Machine learning - getting computers to make their own decisions based on sample data - is one approach to developing artificial intelligence, and involves two major steps: training and inference.

Training is exactly that, so it might involve a computer looking at thousands of pictures of cats and dogs to learn what kind of pixel combinations combine for each animal. The inference part is where the system then takes what it's learned to make educated guesses of its own.

Replace cats and dogs with neural nets, and you have some idea of how AutoML works, but instead of recognising animals, it's recognising which systems are smartest.

Based on the results Google has seen, AutoML might be even smarter at recognising the best approaches to solving a problem than the human experts. That potentially takes a huge amount of work out of the process of building the AI systems of the future, because they can be partly self-built.

AutoML is still in its early stages, Google says, but AI, machine learning, and deep learning (the advanced machine learning technique designed to mimic the brain's neurons) are all finding their way into the apps we use every day.

 

In demos on stage at I/O, Google showed off how its machine learning technology could brighten up a dark picture or remove obstructions in images, all based on the training its gotten from millions of other sample snaps.

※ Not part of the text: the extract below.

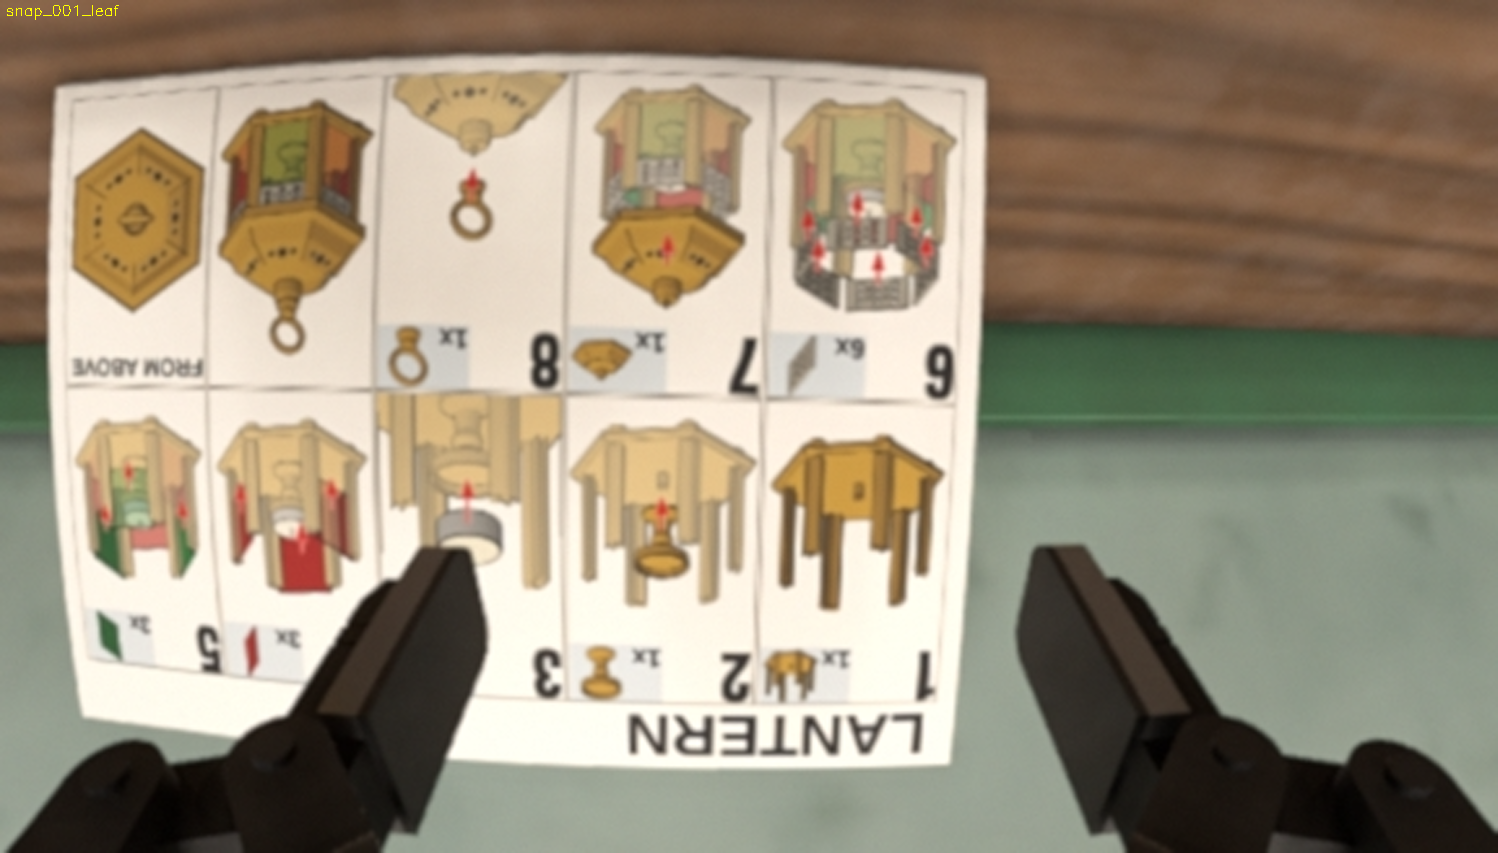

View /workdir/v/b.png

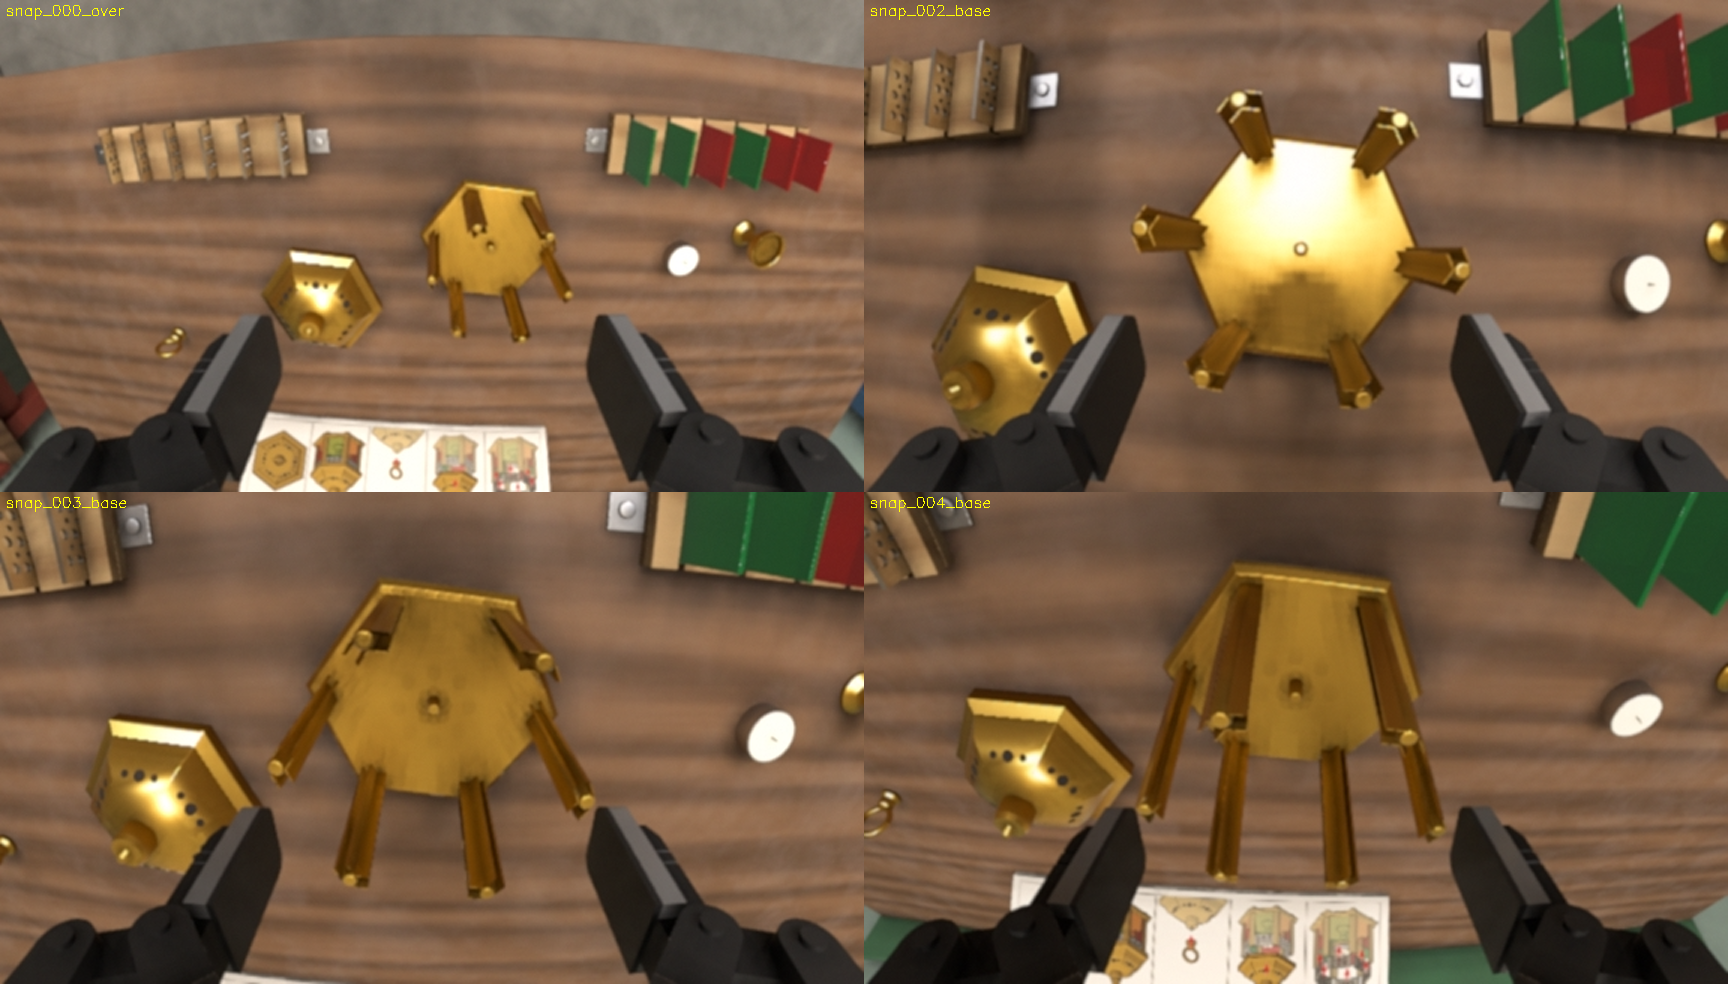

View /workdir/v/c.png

Google says its computers are now even better at recognising what's in a photo than humans are. An app coming soon called Google Lens will be able to identify flowers for you, or businesses on a street, through your phone's camera.

These super-powered, deep learning algorithms are also finding their way into the field of health, where image processing systems can recognise the signs of cancer with even greater accuracy than the professionals.

With the help of AutoML, our AI platforms should get more intelligent more quickly, though it might be a while before you see the benefits in your Android camera app. Before then, app developers and scientists will be able to tap into AutoML.

As Google research scientists, Quoc Le and Barret Zoph, explain: "We think this can inspire new types of neural nets, and make it possible for non-experts to create neural nets tailored to their particular needs, allowing machine learning to have a greater impact to everyone."